Dix secondes à écrire son mépris a un effet considérable.
Nommer l’invisible pour le rendre visible
La verbalisation du misogynoir relève donc du besoin de décrire un ressenti, un fil qui a été tiré et qui débouche sur la description d’une spécificité. Évidemment, cela n’a aucun sens d’affirmer qu’il n’existait pas de dynamiques sexistes et racistes avant d’avoir mis un mot dessus. En revanche, nous pouvons affirmer que le manque de mots pour qualifier une situation participe à l’invisibiliser. En d’autres termes, ne pas être capable de décrire précisément une discrimination ne permet pas de la combattre.
En effet, les années 2010 sont un espace-temps où la parole de personnes discriminées s’est affirmée. On a entendu parler d’intersectionnalité ou de queer par exemple. Là encore, ce sont des mots qui sortent de l’université (et du milieu des luttes) et qui viennent servir de boîte à outils à tout un ensemble de personnes qui n’avaient pas l’arsenal nécessaire pour décrire leur propre situation. En cela, Peaux noirs masques blancs de Frantz Fanon reste une référence dans sa description de la prise de conscience de soi par les yeux de l’autre (en l’occurrence de l’homme noir dans les yeux de l’homme blanc). Voilà pourquoi de nouveaux mots apparaissent, y compris pour qualifier les progressistes gratifiés des néologismes « social justice warrior » « woke » « droits-de-l-hommistes ».

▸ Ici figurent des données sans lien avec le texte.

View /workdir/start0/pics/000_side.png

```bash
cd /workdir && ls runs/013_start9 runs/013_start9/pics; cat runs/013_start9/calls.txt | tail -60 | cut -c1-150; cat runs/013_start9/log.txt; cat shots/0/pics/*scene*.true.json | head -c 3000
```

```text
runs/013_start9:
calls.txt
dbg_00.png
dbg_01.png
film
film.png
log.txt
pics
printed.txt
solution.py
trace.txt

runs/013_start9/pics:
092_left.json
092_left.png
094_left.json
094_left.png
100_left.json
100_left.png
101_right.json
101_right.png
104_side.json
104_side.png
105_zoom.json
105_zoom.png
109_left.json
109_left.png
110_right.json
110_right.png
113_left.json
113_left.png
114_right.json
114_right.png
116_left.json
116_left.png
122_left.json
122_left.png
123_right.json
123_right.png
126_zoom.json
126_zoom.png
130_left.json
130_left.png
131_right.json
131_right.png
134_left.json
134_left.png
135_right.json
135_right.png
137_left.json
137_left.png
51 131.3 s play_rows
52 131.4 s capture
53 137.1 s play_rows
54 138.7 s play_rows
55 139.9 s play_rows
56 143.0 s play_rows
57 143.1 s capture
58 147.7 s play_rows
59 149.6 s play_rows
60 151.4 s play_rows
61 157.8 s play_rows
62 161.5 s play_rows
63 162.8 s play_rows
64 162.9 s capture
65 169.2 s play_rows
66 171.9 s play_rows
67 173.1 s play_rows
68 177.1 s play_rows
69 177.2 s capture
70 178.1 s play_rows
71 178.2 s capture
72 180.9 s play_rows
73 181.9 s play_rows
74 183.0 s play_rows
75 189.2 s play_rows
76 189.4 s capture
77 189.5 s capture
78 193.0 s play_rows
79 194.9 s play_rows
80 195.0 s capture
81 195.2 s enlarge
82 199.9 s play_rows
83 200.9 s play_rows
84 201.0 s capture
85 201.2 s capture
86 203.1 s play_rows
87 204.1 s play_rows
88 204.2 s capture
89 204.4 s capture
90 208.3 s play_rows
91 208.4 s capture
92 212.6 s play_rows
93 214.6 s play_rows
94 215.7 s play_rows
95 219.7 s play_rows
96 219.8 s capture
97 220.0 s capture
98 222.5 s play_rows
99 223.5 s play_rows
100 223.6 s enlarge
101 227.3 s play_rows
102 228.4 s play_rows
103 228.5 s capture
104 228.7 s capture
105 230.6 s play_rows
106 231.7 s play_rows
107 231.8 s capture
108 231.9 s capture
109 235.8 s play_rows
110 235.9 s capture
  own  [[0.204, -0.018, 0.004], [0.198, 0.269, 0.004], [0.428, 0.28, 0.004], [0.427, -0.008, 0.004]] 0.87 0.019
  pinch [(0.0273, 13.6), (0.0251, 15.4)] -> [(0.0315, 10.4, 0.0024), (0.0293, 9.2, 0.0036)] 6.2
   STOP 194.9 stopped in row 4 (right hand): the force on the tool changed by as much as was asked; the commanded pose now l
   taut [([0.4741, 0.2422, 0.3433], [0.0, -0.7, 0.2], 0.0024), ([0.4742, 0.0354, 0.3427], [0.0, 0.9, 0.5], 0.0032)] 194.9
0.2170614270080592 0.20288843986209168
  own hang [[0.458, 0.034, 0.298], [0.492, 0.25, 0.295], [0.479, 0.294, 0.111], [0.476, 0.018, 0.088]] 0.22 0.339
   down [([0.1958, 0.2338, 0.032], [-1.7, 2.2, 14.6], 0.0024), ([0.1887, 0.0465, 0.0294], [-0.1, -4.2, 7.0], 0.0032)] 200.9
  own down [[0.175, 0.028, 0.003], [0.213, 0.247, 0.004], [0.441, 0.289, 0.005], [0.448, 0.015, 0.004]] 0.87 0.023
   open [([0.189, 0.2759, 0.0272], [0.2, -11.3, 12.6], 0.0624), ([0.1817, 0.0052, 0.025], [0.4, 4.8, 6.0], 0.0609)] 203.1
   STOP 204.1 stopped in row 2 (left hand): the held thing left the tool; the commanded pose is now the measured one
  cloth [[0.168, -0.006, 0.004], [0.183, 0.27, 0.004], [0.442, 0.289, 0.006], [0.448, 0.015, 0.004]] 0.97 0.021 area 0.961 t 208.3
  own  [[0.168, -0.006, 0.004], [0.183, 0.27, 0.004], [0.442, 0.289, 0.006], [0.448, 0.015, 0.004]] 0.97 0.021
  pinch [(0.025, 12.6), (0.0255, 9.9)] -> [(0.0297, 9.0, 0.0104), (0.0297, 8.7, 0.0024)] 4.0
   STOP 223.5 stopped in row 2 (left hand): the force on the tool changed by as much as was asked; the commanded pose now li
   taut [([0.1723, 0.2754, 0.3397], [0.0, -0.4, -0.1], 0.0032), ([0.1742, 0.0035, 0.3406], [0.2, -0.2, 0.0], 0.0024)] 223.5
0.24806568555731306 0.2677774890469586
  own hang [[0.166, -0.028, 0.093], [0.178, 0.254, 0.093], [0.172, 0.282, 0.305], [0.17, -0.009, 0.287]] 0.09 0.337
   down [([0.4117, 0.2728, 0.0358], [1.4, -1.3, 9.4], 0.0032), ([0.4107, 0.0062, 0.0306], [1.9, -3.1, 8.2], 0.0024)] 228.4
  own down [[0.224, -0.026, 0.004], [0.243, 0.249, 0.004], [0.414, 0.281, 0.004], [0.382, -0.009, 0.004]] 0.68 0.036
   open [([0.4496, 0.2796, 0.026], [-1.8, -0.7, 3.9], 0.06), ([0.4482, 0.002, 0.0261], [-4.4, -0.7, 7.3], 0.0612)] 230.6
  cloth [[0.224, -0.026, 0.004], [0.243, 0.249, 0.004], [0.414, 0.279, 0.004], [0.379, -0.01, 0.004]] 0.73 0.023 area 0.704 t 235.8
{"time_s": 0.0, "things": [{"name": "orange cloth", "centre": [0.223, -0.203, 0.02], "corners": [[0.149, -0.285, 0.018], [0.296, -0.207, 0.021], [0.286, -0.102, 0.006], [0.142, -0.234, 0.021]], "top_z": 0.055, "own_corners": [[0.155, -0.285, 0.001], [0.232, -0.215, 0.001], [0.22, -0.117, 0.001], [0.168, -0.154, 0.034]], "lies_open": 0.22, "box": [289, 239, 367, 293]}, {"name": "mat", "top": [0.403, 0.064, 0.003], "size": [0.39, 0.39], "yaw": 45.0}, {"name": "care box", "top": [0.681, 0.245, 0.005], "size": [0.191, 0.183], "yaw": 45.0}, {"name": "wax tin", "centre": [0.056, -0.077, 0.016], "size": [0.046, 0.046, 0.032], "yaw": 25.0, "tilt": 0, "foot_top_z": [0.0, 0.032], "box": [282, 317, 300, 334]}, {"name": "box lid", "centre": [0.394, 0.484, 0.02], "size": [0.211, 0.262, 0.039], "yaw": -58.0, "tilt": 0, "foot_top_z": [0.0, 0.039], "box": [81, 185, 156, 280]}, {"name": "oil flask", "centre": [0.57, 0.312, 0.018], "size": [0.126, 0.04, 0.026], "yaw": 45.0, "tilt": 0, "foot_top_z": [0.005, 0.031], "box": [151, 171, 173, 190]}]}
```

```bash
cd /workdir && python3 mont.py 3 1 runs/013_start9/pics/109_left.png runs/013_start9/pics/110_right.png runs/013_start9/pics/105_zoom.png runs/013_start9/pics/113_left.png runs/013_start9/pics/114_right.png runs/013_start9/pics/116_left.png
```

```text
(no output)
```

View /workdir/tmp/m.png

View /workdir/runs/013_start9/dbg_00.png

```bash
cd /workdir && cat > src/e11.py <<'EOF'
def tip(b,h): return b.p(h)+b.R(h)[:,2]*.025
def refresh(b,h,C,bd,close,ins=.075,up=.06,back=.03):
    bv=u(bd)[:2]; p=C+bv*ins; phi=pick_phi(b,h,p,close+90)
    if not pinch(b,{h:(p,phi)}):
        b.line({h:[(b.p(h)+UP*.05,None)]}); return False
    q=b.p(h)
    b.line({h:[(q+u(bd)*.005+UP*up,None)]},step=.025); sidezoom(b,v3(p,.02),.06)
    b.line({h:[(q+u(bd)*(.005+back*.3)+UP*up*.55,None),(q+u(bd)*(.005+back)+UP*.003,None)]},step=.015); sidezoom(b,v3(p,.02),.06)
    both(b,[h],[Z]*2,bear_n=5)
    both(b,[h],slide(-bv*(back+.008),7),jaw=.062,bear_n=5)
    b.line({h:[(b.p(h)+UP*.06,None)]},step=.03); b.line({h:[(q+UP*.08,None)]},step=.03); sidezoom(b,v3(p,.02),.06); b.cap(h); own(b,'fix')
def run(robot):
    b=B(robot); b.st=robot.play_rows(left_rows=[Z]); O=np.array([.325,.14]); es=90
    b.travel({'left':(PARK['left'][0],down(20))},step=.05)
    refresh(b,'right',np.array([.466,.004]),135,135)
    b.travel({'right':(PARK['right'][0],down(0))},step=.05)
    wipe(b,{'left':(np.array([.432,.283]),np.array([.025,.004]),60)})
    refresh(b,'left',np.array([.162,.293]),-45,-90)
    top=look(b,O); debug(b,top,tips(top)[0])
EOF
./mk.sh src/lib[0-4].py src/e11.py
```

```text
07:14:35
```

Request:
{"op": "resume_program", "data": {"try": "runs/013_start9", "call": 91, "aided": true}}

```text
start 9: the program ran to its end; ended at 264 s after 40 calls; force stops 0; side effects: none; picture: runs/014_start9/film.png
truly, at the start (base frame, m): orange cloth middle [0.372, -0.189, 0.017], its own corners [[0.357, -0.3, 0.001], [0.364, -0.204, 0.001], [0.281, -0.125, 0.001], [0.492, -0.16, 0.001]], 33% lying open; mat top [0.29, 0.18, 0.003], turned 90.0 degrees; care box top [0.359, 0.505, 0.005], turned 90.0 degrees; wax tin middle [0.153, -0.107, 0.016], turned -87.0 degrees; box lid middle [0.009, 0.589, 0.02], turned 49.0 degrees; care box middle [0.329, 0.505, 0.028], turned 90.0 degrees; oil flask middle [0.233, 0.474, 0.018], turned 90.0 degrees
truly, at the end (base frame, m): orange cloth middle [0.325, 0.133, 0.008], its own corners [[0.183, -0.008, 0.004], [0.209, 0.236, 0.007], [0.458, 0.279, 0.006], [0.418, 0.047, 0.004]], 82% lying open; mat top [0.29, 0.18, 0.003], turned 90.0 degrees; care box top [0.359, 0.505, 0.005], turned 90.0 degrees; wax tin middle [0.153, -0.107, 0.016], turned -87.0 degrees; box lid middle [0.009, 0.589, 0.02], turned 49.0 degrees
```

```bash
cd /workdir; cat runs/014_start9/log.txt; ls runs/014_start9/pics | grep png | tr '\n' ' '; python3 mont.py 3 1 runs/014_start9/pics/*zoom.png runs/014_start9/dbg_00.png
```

Et ça laisse tout un champ, un impensé, celui des discriminations qui n’ont pas été formulées. Prenons le racisme anti-asiatique. Existe-t-il un mot courant pour en qualifier les spécificités ? La sinophobie pose le problème de la réduction de toute l’Asie à la Chine ; cette négation de la diversité asiatique est déjà une reproduction d’une forme de discrimination, donc évidemment problématique. La sinophobie ne peut concerner que les chinois. Mais alors pourquoi manquons-nous de mots encore ?
Ces discriminations existent, de récentes affaires, en France ou aux USA l’ont démontré. Mais qui en doutait ? Malgré tout, elles ne sont pas ou peu médiatisées. On feint de s’étonner quand une diaspora monte le ton après des années de silence, et on (c’est un « on » collectif) répond par des stéréotypes : une communauté sérieuse, qui ne fait pas parler d’elle. Stéréotypes qui maintiennent ce système de discriminations et de différencialisme.
Dans quelques années, quand des études de sociologues asiatiques ou d’origine asiatique publieront des études et que ces dernières trouveront des relais politiques, médiatiques et populaires, alors le terme asiaphobie (asian hate en anglais) aura le droit à une fiche wikipedia en français.
Nous utilisons les mots par besoin de décrire une spécificité. On dit qu’il existe 1000 mots en inuits pour dire neige. En fait, c’est plus proche de la cinquantaine, mais ça montre particulièrement bien que dans un pays où la neige est omniprésente, il a fallu trouver des façons de décrire les subtilités. Gageons que les peuples de l’arctique manquent de vocabulaire pour définir les différents gazons. (D’ailleurs pour l’anecdote, pour dire neige, il existe 421 mots en gaélique. )
Alors continuons d’inventer des mots quand ils n’existent pas et quand nous en avons besoin. Et ceux qui ne veulent pas des néologismes n’ont de toute évidence pas compris la nature du langage. Surtout, ils se font relais, conscients ou non, d’une pensée profondément conservatrice qui se retrouvent toujours du côté des oppresseurs.